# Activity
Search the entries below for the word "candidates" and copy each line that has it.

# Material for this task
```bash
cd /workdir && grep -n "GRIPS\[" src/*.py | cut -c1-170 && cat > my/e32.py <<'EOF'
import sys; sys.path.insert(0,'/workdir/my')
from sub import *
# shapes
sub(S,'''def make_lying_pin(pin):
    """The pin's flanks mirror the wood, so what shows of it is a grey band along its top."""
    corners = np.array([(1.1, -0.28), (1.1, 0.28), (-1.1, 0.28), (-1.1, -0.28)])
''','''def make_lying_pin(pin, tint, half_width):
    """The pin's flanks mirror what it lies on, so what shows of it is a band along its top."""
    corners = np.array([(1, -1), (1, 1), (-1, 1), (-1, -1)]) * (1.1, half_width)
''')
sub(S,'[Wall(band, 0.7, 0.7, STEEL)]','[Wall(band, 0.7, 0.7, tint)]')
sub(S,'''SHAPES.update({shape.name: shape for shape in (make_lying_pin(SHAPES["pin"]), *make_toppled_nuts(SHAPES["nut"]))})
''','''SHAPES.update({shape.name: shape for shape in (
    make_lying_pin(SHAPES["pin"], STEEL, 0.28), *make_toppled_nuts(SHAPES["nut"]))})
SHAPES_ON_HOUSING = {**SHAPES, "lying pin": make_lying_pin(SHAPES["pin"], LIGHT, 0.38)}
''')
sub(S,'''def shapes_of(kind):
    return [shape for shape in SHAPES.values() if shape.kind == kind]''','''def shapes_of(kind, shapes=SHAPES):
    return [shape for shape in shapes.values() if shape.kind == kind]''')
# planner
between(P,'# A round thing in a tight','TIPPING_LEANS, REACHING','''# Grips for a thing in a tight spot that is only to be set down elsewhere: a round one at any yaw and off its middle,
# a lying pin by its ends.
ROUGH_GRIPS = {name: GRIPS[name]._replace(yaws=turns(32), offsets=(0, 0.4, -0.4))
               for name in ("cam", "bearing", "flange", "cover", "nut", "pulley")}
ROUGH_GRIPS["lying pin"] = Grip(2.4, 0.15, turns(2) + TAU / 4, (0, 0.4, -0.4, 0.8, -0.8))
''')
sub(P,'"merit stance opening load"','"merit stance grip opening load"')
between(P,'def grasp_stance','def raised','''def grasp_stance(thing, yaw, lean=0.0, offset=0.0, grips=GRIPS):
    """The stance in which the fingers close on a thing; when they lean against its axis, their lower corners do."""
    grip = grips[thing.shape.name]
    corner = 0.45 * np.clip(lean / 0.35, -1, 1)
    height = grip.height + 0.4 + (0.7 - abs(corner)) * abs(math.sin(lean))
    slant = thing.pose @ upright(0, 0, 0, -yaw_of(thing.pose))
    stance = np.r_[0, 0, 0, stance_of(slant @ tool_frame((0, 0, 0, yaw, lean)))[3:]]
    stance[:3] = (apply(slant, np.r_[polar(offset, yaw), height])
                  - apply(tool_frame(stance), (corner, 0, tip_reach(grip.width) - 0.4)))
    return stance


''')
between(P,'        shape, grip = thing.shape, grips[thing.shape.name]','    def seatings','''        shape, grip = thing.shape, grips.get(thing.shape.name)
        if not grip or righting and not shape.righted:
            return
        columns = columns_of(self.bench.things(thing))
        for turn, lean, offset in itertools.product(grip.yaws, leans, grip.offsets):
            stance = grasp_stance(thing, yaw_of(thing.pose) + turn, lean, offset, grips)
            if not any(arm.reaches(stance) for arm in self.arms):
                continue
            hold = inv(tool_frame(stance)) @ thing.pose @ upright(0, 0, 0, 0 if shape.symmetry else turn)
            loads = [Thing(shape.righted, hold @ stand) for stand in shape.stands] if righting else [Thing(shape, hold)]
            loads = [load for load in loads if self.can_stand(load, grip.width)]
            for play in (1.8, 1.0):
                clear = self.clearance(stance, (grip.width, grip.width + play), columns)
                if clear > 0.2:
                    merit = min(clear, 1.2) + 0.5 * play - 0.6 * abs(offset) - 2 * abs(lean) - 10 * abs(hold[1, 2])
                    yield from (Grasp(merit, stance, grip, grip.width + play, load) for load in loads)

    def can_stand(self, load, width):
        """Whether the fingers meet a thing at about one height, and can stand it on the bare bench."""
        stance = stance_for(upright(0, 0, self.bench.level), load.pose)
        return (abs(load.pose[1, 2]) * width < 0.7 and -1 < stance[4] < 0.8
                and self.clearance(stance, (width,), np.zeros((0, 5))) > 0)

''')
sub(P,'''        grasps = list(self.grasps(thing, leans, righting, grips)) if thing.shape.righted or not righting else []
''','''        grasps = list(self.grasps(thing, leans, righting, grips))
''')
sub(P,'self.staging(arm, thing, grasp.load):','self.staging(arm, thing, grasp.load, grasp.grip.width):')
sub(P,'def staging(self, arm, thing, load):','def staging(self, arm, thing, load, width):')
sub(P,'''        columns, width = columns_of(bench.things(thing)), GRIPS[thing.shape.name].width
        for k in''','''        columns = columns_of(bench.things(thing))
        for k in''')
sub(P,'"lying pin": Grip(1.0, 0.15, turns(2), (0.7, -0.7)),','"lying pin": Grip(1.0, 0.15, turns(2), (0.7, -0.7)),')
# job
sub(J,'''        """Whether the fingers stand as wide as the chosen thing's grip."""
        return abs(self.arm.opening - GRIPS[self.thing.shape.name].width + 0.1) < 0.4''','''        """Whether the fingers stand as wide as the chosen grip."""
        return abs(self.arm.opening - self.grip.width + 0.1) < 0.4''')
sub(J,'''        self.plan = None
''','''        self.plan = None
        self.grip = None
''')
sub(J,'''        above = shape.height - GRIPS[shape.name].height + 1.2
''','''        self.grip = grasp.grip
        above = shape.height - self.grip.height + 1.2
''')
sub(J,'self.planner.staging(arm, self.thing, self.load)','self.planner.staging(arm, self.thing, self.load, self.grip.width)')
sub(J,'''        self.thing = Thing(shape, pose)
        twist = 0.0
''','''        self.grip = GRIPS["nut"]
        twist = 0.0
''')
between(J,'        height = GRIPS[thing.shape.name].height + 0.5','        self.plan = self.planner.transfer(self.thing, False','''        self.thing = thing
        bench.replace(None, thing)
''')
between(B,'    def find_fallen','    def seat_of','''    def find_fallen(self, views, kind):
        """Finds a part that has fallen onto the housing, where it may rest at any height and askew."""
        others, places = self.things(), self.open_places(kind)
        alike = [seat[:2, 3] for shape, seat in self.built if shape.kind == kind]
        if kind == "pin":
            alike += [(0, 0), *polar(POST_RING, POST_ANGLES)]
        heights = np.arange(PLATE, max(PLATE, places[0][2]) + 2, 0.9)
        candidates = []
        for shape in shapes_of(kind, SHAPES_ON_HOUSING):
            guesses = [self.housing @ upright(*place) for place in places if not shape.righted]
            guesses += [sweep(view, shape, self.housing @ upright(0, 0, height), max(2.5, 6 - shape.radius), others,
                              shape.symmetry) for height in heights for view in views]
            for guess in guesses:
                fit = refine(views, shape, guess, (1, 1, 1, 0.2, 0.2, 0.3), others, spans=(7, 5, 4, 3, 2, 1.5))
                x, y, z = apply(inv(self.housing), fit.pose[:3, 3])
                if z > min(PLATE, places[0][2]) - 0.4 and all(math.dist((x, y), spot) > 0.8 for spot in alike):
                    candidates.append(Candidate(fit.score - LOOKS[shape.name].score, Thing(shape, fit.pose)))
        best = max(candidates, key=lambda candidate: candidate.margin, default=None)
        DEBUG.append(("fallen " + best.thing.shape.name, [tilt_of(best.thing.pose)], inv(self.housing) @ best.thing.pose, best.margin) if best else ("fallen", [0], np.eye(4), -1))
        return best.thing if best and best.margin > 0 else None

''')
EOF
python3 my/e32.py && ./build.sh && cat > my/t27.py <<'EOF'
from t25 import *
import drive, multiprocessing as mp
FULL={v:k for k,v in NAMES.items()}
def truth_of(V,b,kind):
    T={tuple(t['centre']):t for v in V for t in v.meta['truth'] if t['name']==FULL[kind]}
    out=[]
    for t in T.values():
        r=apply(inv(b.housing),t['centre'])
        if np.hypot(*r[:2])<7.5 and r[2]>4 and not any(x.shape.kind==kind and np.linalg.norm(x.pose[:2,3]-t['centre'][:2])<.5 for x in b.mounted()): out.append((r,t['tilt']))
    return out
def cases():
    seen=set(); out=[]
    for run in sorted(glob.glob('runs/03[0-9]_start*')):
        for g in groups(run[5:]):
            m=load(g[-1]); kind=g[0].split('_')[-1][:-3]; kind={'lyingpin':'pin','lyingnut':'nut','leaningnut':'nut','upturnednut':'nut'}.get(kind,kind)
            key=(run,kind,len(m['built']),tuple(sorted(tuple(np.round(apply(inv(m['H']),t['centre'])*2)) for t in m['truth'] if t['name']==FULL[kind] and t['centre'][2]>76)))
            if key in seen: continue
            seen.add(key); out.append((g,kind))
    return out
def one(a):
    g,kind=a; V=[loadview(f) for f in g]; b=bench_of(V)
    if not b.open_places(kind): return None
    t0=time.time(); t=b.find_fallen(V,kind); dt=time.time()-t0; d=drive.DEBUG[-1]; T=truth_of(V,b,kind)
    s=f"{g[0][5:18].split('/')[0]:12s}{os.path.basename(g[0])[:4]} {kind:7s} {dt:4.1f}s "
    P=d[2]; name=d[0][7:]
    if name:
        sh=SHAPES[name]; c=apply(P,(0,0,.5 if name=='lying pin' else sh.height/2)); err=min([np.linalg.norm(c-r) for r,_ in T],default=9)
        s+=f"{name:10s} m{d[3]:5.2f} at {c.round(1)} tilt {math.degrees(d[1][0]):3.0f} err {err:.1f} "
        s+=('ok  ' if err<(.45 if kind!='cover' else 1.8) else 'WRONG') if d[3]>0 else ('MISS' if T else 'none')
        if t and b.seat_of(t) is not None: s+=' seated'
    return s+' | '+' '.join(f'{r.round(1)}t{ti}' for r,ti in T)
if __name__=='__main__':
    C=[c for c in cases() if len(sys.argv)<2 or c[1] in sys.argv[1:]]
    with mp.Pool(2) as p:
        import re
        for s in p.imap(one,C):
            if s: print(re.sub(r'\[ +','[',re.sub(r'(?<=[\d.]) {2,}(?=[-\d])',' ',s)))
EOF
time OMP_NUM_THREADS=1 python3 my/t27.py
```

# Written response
        candidates = []
                    candidates.append(Candidate(fit.score - LOOKS[shape.name].score, Thing(shape, fit.pose)))
        best = max(candidates, key=lambda candidate: candidate.margin, default=None)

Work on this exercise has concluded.